— Ведь вы же не разошлись?
— Ну и что? Обуза я для него. Раз больна, он, конечно, не унизится до развода. Но терпит не потому, что любит, а из чувства самоуважения. Как же! Ведь он — человек с афиши! Простите, что я поливаю его грязью… Это низко. Нет, нет, он добрый, не был бы добрым, никакая афиша не удержала бы.
— А как же вы? — Антонине стало стыдно, будто и она вела себя, как ее муж, спешила перевалить ответственность на кого-то другого.
— При чем здесь я? Я просто несчастный человек, и все. А он справедлив и добр, вероятно, нашлось бы сколько угодно мужей, которые такую жену, как я, вышвырнули бы прочь, словно рваную тряпку… Мне разрешается все, что угодно, одного я не вправе требовать — его любви… Только вы не подумайте, Тоня, — она снова сжала руку Антонины. — Ни слава его, ни деньги меня бы не удержали. Я имею право преподавать, на хлеб себе всегда заработаю… Но я люблю его… Все еще люблю! Понимаете?
— Успокойтесь. Я очень хорошо вас понимаю, — уверяла Антонина, а мысли обгоняли друг друга: как похожи люди — будь они образованные или совсем темные, дирижеры или барабанщики, и почему же мы, женщины, должны не только рожать и воспитывать детей, но и терпеть все-все, почему столь огромны наши чувства, наша преданность и любовь — ведь свобода выбора ограничена, и любовь зачастую обращается против нас, как и постоянство, которым мы так гордимся. Жертвуем собою в любви, забывая обо всем на свете, превращаемся в надоедливых, брюзгливых, становимся скучными, стареем до срока… Но Констанция так молода, прелестна, полна женского обаяния… Нет, не может быть!
— Понимаете, так скажите: разве не лучше рак? По крайней мере знаешь: скоро конец; а тут дрожи все время, жди подкрадывающегося убийцу… Не живешь и не умираешь… Не знаешь, когда это случится, не имеешь возможности подготовиться. И презираешь себя за боязнь положить конец своим конвульсиям, чувствуешь, что ты тяжкое бремя для близкого человека, что он несчастен из-за тебя… Господи, зачем я впутываю вас в эту историю, зачем? Ах, Тоня, Тоня! Вечно на что-то надеешься, лжешь самой себе…
— Надежда — это не ложь и не обман. Это по-человечески — надеяться! И не болезнь самое страшное — страшно, когда ей поддаешься. Все время появляются новые лекарства… И муж у вас… Если все еще любите, значит, не потеряли веры в него. А завтра будет новый день… будет!

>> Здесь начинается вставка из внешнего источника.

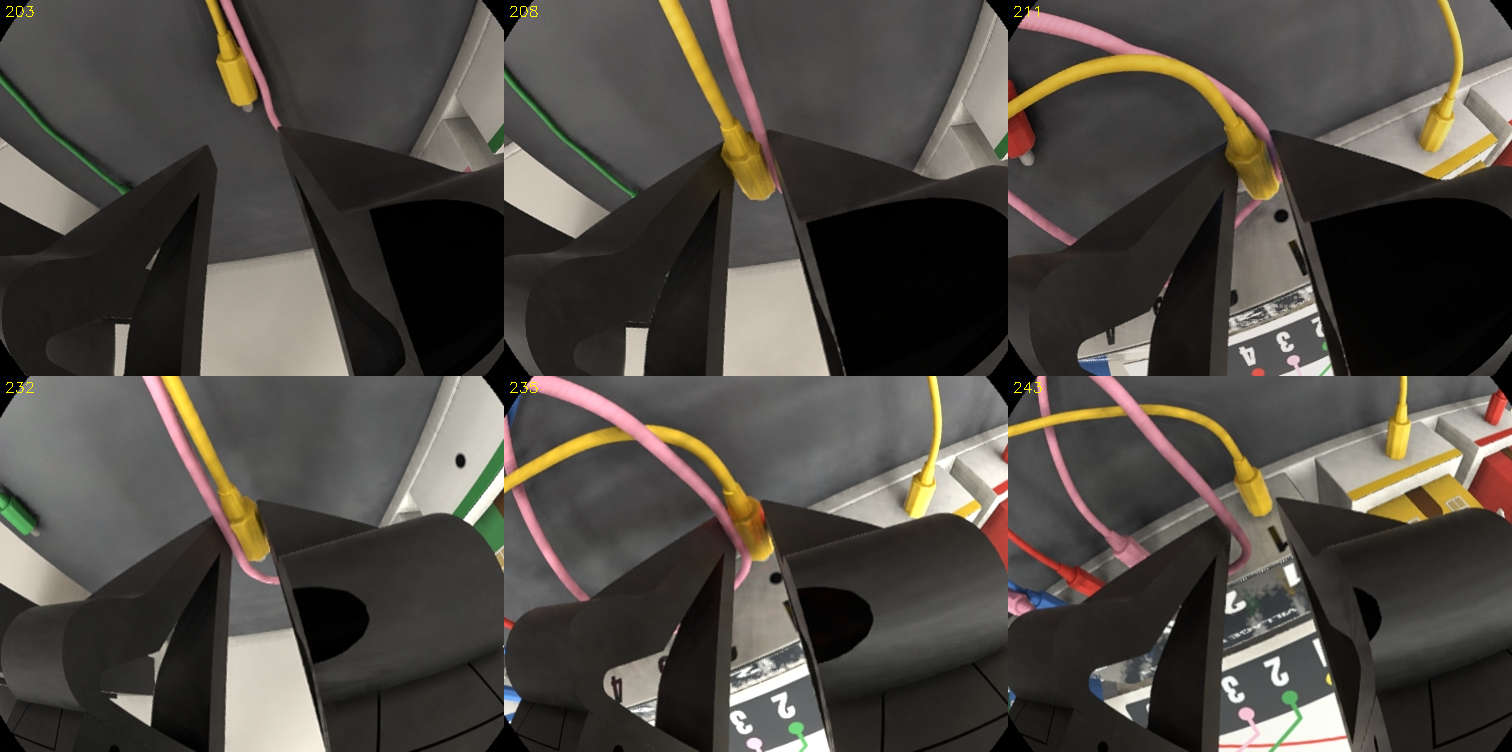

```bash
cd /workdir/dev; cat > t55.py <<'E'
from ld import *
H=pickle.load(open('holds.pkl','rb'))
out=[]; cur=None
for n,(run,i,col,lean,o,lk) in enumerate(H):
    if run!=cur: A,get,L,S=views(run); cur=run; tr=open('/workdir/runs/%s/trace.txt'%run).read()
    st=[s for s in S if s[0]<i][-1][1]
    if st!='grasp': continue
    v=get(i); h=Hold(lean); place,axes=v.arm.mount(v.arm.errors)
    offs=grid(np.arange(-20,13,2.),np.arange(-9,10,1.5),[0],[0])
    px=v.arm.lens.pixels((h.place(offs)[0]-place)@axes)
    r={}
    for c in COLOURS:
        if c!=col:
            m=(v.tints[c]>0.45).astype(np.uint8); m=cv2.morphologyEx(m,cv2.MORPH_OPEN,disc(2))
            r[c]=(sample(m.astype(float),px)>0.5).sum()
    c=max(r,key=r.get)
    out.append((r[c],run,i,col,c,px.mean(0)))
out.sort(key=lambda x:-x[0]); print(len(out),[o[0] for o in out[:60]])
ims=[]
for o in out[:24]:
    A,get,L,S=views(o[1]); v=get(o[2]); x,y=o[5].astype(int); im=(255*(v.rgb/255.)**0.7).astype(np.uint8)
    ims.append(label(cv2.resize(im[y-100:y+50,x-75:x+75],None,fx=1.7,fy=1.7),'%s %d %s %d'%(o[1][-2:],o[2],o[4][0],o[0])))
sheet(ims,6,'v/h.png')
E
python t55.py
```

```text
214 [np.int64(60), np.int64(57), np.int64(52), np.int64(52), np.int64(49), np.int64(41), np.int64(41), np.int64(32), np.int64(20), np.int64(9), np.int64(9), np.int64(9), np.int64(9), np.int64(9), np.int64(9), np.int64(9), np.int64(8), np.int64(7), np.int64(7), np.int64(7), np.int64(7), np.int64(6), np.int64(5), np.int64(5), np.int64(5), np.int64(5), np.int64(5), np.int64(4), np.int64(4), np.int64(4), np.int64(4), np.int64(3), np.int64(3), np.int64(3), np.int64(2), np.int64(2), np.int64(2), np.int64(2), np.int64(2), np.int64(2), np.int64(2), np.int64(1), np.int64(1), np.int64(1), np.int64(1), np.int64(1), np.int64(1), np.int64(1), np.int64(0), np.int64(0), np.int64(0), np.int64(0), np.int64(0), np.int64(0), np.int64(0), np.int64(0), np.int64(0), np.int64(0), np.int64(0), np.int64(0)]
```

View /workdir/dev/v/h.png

Антонина, как умела, боролась с отчаянием Констанции, обнимая ее сильными, мускулистыми от тяжелого труда руками. Так бы и задушила и эту ее поганую болезнь — чтобы не нападала из-за угла, не губила безвинного человека! — и свой собственный все возрастающий страх. В голове стоял гул, будто рядом лопнул вдруг огромный великолепный хрустальный сосуд, вмещавший и сосны, и озеро, и половину рассеченной стонами Констанции ночи.
— Ложь… Ничего нового нет… И не будет!
На прикроватной тумбочке тикали часики Кайрене, светящиеся стрелки подползли к четырем. Скоро утро, зазвенит птичья разноголосица. За далекими соснами загоралось уже розовое зарево. Но разве все это так важно? Нету, рассыпался хрустальный сосуд, хранивший в себе доброту, летят осколки, разгоняя последние ночные тени, и никогда уже не обретешь больше желанного покоя, за которым ехала сюда, освободившись от оков быта, бросив на произвол судьбы мужа, детей, работу. Неужели и ехала только за недолговечной иллюзией покоя? Нет. Антонина Граяускене и прежде сомневалась, так ли уж он ей необходим, этот покой, одно знала твердо: уйти Констанции она не позволит.
— Пустите!.. Где халат? Пустите, говорю вам, а то закричу… Такое услышите, чего отродясь не слышали, Вы старая, мерзкая баба!.. Что, не нравится? Да, да, баба. А бабе никогда не понять, что такое любить и не быть любимой… — Попытки Констанции вырваться становились все слабее, она утихала, подчиняясь более сильной воле. — Тоня, милая, умоляю вас, гоните меня к черту! Не заставляйте откусить себе язык!..
— Успокойтесь! Надо поспать… Скоро день…
— Вот и новый день! — было первыми словами Констанции, когда они проснулись. И слова эти прозвучали так, словно она все еще рассчитывала скрыть то, что ночью было обнажено, как корни беспощадно вырванного деревца.